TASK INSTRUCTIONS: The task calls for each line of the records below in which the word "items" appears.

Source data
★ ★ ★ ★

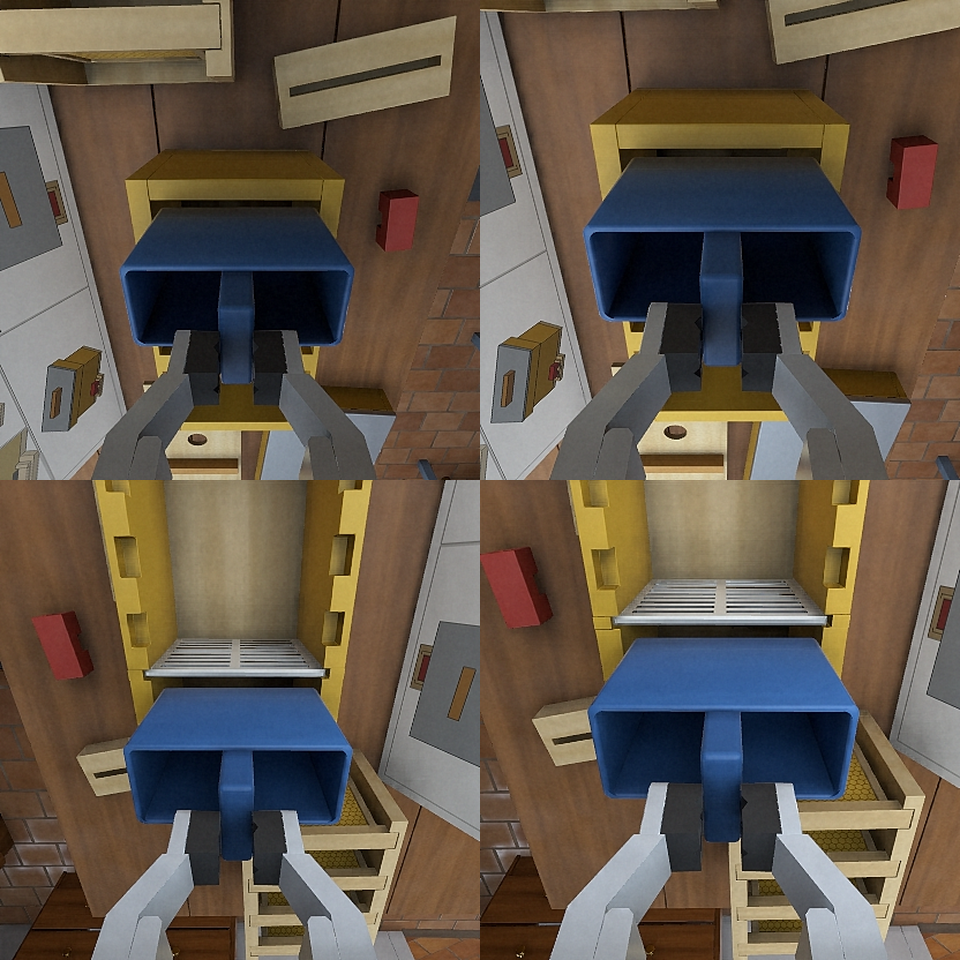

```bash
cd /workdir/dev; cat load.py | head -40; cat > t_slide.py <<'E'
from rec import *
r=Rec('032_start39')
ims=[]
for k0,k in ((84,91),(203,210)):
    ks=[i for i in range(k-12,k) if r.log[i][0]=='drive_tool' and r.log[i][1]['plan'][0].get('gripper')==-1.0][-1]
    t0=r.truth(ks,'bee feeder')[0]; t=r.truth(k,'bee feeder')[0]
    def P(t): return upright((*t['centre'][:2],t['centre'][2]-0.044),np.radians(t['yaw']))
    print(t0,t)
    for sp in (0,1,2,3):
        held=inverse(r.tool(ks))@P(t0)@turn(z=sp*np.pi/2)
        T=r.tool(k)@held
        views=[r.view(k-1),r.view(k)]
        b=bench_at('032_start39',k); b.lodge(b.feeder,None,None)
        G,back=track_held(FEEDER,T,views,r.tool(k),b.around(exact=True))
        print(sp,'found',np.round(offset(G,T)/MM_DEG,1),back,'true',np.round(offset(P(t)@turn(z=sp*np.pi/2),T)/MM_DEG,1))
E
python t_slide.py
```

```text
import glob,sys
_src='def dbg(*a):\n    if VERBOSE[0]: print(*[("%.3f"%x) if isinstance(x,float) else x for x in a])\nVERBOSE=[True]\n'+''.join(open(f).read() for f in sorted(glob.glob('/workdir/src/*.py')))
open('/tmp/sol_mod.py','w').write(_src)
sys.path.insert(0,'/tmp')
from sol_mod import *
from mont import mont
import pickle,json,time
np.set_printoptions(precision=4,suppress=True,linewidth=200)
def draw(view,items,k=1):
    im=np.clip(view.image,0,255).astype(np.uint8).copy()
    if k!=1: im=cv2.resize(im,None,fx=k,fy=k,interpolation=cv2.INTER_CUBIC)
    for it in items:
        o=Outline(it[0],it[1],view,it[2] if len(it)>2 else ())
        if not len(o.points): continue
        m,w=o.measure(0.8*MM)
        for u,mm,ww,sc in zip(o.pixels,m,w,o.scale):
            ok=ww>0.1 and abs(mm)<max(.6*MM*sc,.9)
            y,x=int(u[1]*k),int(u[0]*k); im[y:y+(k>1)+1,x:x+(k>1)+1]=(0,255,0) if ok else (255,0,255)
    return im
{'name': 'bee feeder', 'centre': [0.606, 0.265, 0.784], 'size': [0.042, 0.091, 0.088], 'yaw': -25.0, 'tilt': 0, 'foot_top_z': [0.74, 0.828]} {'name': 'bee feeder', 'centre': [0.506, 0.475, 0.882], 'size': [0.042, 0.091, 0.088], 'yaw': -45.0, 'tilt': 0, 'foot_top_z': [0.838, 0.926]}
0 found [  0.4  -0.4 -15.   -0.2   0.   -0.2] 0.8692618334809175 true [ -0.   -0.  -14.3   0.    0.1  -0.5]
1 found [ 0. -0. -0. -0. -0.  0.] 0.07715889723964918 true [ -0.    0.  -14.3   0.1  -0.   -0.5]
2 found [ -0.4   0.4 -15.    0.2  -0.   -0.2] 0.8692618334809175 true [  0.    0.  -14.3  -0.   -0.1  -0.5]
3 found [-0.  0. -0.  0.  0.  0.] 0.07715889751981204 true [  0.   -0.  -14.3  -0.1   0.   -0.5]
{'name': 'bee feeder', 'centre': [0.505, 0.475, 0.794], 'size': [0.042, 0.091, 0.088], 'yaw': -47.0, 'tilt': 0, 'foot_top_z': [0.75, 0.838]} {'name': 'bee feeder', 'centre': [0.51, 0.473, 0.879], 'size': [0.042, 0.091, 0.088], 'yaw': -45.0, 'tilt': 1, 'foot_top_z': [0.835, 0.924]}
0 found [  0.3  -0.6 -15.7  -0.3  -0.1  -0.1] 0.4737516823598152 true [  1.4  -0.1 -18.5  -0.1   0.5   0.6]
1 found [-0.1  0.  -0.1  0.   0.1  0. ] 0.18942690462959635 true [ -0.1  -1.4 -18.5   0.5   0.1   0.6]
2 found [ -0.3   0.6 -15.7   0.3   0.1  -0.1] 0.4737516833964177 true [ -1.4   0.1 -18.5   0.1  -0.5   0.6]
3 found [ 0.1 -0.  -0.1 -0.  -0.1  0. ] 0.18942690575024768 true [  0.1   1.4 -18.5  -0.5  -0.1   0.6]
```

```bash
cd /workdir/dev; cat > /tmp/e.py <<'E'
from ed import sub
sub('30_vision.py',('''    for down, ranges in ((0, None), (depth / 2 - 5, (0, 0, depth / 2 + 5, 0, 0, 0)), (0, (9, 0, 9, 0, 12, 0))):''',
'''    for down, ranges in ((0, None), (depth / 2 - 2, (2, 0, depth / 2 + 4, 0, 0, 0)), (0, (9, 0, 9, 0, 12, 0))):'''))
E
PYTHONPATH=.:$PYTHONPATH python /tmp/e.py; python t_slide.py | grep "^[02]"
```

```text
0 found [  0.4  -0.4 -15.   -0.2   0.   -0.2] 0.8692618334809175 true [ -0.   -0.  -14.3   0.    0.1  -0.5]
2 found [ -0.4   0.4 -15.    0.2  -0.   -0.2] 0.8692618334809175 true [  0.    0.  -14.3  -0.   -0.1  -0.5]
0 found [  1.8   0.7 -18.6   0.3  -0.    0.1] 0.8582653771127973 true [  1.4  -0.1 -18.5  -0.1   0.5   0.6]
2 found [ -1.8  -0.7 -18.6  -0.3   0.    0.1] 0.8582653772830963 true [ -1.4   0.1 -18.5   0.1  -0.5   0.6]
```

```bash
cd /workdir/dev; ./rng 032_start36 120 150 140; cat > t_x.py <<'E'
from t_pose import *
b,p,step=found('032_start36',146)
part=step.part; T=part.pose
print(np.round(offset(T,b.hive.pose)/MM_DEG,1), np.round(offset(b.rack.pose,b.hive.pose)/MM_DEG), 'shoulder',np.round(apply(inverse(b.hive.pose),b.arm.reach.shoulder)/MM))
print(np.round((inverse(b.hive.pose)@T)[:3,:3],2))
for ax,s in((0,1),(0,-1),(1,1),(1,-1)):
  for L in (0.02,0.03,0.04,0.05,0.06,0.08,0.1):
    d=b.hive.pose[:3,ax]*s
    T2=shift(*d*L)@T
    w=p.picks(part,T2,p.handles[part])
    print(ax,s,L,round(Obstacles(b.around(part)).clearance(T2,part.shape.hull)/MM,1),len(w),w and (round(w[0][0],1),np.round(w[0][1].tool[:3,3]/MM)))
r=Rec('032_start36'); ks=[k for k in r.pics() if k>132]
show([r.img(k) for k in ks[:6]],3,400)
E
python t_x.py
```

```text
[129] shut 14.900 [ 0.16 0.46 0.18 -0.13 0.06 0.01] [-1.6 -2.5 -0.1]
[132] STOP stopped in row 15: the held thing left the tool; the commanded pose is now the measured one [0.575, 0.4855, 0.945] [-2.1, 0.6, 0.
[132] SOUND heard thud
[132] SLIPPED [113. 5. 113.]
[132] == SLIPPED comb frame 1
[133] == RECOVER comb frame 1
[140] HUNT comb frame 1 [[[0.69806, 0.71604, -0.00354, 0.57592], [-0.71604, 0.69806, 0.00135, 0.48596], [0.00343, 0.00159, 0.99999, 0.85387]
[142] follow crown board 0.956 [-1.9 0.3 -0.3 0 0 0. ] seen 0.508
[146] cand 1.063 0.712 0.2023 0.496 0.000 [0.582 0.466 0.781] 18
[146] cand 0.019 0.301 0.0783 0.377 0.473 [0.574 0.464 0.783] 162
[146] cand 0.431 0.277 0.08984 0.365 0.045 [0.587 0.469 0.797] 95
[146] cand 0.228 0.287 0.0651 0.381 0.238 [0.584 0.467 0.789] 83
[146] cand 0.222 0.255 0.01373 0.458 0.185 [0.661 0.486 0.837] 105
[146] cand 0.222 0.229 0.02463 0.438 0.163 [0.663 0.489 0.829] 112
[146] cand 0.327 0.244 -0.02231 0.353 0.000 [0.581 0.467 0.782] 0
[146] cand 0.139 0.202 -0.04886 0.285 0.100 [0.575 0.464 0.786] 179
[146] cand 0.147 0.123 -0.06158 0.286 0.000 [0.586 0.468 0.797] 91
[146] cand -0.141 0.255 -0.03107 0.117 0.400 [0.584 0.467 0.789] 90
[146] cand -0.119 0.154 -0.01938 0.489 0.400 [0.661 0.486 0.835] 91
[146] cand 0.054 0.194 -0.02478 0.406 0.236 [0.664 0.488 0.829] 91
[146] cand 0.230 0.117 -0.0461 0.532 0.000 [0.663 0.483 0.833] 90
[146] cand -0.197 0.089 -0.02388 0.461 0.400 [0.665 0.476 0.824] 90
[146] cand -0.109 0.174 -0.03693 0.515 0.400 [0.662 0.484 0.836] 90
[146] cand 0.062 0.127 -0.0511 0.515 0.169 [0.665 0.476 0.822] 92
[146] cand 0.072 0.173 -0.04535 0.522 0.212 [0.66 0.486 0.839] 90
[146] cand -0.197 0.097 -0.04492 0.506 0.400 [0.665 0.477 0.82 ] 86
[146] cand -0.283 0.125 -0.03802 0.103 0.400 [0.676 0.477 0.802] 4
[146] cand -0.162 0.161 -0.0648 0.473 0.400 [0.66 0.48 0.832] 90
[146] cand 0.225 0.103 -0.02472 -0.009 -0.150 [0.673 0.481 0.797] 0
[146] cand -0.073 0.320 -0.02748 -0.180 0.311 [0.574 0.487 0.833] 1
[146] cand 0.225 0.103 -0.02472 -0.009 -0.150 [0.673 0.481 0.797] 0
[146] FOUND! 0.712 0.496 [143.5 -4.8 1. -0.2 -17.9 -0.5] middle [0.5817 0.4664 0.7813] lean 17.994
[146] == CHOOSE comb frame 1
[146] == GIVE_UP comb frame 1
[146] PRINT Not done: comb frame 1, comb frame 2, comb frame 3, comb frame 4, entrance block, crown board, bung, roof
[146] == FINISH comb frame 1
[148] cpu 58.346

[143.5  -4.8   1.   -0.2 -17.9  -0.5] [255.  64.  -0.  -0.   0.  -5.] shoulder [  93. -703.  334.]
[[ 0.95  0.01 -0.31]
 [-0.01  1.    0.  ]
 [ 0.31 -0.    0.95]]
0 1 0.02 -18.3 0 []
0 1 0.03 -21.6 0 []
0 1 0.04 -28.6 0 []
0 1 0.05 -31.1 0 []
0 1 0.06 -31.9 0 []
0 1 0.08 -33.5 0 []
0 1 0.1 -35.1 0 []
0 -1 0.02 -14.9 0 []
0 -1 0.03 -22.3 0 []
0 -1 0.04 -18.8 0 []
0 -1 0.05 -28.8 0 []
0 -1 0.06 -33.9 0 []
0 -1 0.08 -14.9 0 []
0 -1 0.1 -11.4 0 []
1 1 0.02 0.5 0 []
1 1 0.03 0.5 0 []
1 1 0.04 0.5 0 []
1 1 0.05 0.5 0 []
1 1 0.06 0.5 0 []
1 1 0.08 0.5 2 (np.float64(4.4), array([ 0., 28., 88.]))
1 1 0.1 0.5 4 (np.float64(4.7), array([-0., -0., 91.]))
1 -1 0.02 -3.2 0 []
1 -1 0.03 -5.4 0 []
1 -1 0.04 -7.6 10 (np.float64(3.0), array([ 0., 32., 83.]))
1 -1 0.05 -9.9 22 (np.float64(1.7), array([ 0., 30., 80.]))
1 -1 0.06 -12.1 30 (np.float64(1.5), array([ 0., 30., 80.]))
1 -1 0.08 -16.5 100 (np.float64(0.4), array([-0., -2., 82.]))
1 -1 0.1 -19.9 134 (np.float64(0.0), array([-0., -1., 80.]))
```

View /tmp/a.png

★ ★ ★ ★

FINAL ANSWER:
def draw(view,items,k=1):
    for it in items:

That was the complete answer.